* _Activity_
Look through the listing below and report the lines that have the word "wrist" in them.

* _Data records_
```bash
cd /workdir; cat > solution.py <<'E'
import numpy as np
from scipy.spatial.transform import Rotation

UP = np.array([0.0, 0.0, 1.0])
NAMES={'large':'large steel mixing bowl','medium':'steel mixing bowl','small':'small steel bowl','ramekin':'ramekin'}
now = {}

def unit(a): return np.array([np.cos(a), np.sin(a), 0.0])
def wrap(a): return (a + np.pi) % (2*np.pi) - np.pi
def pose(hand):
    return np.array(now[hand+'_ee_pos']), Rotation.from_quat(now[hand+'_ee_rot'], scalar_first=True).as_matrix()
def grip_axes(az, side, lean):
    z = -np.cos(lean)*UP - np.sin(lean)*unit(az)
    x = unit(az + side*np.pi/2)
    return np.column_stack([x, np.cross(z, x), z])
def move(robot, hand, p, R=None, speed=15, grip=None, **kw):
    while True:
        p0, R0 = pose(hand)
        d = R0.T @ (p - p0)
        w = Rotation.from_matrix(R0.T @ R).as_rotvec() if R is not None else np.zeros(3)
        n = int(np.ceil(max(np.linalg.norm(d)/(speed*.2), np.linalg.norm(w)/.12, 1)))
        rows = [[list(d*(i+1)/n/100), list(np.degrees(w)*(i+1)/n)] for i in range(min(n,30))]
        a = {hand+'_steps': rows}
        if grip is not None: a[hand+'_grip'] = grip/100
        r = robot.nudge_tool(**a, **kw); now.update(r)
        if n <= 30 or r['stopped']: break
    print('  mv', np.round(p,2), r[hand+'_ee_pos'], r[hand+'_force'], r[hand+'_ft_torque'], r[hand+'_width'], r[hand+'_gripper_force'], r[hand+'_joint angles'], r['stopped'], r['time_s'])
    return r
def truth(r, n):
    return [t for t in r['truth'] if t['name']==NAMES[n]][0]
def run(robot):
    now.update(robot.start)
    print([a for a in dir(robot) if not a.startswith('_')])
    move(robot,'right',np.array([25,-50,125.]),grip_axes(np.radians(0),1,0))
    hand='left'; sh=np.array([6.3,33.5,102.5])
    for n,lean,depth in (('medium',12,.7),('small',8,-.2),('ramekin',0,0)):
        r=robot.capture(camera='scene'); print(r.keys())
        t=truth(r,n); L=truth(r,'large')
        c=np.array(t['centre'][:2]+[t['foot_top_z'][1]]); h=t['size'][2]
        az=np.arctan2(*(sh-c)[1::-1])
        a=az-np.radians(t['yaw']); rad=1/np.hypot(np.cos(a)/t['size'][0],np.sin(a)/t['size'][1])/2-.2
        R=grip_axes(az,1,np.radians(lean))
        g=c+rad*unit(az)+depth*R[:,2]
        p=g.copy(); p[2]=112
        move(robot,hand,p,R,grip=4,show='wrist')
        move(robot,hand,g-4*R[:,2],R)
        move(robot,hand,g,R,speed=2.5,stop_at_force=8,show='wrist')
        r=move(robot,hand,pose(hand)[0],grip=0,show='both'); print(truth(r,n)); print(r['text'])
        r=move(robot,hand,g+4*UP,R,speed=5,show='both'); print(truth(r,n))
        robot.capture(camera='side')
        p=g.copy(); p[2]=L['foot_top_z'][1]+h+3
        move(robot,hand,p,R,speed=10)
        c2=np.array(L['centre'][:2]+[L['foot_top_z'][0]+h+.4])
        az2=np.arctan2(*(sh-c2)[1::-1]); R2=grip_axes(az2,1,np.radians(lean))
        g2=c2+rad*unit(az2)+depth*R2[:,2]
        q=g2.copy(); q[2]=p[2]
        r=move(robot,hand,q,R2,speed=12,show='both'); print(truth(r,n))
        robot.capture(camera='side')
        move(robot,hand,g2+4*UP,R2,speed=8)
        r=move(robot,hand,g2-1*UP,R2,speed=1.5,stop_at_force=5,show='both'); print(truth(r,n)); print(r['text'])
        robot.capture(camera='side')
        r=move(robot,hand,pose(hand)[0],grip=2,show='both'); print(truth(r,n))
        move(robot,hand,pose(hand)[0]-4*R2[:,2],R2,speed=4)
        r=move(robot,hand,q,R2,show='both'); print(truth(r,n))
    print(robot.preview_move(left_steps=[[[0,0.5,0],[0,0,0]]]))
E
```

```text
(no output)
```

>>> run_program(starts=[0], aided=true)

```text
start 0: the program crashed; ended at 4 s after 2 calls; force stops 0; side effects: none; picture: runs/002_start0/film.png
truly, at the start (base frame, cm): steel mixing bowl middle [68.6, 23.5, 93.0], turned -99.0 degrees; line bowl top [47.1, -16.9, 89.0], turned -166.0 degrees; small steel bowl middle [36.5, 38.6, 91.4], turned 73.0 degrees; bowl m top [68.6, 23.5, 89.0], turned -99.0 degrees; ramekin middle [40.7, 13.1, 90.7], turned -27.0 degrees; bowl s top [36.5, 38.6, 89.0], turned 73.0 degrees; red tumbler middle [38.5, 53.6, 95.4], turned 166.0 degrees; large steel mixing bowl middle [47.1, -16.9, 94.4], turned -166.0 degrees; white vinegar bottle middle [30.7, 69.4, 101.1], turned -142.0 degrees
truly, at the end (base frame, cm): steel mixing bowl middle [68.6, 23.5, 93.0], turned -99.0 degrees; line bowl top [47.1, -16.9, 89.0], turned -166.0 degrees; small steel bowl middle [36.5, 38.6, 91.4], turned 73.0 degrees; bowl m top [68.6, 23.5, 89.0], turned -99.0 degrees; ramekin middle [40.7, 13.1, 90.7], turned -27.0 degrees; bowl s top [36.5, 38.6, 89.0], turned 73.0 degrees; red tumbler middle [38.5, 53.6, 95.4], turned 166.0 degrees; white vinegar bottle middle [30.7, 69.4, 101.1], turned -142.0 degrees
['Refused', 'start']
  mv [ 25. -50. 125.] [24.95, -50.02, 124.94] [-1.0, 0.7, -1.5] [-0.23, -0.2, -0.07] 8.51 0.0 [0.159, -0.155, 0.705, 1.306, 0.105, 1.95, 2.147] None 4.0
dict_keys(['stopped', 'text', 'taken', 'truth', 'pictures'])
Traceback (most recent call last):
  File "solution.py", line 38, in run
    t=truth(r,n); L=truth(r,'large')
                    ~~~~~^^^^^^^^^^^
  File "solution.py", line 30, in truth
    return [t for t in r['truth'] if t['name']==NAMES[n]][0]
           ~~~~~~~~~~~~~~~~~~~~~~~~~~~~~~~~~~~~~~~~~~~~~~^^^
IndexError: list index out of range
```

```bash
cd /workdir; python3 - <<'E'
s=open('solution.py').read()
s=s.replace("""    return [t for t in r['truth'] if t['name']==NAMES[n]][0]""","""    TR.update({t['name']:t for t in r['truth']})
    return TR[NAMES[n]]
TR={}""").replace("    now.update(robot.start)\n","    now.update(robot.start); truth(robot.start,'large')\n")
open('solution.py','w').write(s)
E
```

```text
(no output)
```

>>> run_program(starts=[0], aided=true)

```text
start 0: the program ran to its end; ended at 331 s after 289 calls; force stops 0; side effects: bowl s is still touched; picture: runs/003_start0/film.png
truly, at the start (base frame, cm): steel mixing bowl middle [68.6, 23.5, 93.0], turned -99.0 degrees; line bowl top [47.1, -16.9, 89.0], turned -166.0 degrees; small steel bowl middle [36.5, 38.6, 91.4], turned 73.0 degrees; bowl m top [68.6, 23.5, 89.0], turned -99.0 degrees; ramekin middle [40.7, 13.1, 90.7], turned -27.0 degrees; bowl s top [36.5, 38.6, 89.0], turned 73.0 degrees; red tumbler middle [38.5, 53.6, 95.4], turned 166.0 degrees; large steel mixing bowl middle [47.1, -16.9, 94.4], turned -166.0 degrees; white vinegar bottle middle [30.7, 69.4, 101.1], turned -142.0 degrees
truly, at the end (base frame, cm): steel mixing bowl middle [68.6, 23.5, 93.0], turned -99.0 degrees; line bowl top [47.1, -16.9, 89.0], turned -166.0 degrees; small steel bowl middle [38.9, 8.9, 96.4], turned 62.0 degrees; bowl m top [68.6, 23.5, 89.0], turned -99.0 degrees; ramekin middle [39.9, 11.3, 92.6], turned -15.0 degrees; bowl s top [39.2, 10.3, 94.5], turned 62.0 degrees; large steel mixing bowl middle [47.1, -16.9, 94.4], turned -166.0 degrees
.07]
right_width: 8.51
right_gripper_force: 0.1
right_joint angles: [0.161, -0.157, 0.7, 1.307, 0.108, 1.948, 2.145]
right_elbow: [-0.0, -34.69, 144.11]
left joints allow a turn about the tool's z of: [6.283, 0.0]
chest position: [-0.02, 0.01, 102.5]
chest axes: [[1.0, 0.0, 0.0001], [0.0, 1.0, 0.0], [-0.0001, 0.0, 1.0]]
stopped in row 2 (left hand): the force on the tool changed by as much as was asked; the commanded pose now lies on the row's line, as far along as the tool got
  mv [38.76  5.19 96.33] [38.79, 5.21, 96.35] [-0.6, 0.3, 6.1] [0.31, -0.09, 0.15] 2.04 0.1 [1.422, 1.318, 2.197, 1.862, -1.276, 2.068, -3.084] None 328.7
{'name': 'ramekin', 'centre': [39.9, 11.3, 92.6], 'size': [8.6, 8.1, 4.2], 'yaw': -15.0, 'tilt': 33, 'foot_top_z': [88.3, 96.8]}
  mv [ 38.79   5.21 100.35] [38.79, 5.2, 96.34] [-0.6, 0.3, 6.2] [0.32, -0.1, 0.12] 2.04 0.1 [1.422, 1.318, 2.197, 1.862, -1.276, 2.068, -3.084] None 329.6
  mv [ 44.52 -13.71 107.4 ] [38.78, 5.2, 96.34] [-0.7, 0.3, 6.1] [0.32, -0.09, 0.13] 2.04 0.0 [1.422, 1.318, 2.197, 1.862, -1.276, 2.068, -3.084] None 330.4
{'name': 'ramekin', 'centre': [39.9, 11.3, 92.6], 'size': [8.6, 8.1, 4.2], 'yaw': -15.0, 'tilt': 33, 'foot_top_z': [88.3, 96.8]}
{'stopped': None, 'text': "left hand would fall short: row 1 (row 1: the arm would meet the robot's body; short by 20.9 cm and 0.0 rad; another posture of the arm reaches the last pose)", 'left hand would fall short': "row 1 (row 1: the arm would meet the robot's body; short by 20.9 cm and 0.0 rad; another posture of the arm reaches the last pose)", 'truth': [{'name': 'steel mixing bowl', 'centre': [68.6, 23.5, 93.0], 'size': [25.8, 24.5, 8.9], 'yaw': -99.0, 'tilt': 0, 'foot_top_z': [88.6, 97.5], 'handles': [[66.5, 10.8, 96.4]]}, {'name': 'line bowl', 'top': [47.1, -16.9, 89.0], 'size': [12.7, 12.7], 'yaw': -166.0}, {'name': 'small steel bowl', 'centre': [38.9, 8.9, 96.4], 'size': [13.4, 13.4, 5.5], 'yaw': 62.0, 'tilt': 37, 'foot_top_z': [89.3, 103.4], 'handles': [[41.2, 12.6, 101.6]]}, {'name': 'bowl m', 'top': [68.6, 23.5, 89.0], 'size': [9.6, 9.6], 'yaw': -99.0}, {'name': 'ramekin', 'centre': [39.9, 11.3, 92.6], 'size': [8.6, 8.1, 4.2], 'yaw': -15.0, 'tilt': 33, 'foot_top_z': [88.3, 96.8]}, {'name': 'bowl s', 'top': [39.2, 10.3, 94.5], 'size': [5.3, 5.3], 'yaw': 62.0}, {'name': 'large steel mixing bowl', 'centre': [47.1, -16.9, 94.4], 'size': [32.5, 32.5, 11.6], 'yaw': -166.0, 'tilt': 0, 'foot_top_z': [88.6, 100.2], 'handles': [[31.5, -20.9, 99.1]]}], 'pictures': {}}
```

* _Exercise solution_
        move(robot,hand,p,R,grip=4,show='wrist')
        move(robot,hand,g,R,speed=2.5,stop_at_force=8,show='wrist')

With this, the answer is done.